The soils of Central Asia yield far less meat, dairy and produce today than they did a few decades ago. While that is an undisputed driver of poverty, new research examining the relationship between poverty and soil management challenges the idea that the rural poor are shabby stewards of the land, and could foster novel approaches to soil restoration.
In a paper published this month, Alisher Mirzabaev of the University of Bonn and two Russian colleagues use household survey data from Kazakhstan, Kyrgyzstan, Tajikistan and Uzbekistan to examine the “vicious cycles between poverty and environmental degradation.”
Mirzabaev has previously calculated that reduced crop yields, lower livestock productivity, and increasing needs for costly inputs such as fertilizer and labor – all signs of land degradation – cost the Central Asian economies $6 billion a year; the land was 4.8 times more productive in the early 1980s.
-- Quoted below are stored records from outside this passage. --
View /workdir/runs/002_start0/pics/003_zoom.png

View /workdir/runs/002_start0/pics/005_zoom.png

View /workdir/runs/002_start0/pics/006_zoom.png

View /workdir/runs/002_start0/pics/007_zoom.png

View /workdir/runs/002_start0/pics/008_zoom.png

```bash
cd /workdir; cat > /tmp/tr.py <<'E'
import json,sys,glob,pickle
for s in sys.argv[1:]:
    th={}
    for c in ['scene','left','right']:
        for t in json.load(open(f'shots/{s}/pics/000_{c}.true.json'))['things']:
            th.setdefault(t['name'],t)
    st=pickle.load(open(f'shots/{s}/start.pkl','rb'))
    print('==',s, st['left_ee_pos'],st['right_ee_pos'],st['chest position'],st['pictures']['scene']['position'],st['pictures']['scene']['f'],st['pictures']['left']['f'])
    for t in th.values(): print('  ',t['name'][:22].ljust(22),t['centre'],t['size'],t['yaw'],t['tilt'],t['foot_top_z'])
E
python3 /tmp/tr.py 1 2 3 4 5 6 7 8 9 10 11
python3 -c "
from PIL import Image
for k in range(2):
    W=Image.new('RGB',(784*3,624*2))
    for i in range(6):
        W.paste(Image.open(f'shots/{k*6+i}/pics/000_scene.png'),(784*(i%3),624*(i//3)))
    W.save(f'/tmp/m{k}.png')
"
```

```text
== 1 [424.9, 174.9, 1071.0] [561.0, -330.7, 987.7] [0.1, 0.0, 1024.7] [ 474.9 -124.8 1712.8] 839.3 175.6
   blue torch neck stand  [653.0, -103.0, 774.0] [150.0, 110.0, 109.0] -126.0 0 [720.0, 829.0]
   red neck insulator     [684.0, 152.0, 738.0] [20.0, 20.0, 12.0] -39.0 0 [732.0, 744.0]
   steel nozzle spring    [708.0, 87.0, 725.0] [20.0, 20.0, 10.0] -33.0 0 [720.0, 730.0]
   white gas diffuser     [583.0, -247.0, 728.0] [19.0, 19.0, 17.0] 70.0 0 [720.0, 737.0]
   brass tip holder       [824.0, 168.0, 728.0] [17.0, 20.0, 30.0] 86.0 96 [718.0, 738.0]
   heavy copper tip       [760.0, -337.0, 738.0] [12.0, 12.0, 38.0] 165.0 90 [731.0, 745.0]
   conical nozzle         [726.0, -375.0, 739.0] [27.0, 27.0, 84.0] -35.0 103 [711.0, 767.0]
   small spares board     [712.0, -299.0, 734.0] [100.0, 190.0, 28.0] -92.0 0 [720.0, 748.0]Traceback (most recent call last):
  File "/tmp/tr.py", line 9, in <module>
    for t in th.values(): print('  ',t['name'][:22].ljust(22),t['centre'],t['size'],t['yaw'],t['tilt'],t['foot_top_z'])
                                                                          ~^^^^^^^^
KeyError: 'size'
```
Degraded land often needs more water, as well, to wash salts out of the topsoil.
But does poverty worsen soil degradation?
The poorest farming households, Mirzabaev and his coauthors found, are more likely to use their land sustainably, for example by reducing tillage (to cut down on fuel costs), diversifying and rotating crops. It stands to reason that farmers who are cash-poor have less money to spend on fuel and fertilizer and other environmentally unfriendly inputs: “Our results show that the poor households have adopted more SLM [sustainable land management] practices than their richer counterparts.”
SLM can be labor-intensive. But for the poorest farmers, who frequently live in rural areas with high unemployment, labor is often one thing they have in surplus.
This lack of alternative local work opportunities “reduces the opportunity cost of family labor, especially for women due to labor market inequalities, leading to increased allocation of family labor to farm production. From the view of land management, lack of non-farm employment opportunities may, thus, allow for the adoption of more labor-intensive SLM.”
In other words, the poorest farmers are putting more hours into tending the land by hand, doing less of the mechanized work that can deplete soils most rapidly.
The authors acknowledge their work could suffer a “survivorship bias,” meaning that the farmers surveyed do not include those who have quit trying to farm depleted fields: “We are looking into the areas where land degradation has not trespassed the irreversibility points and thresholds beyond which no agricultural production is possible.”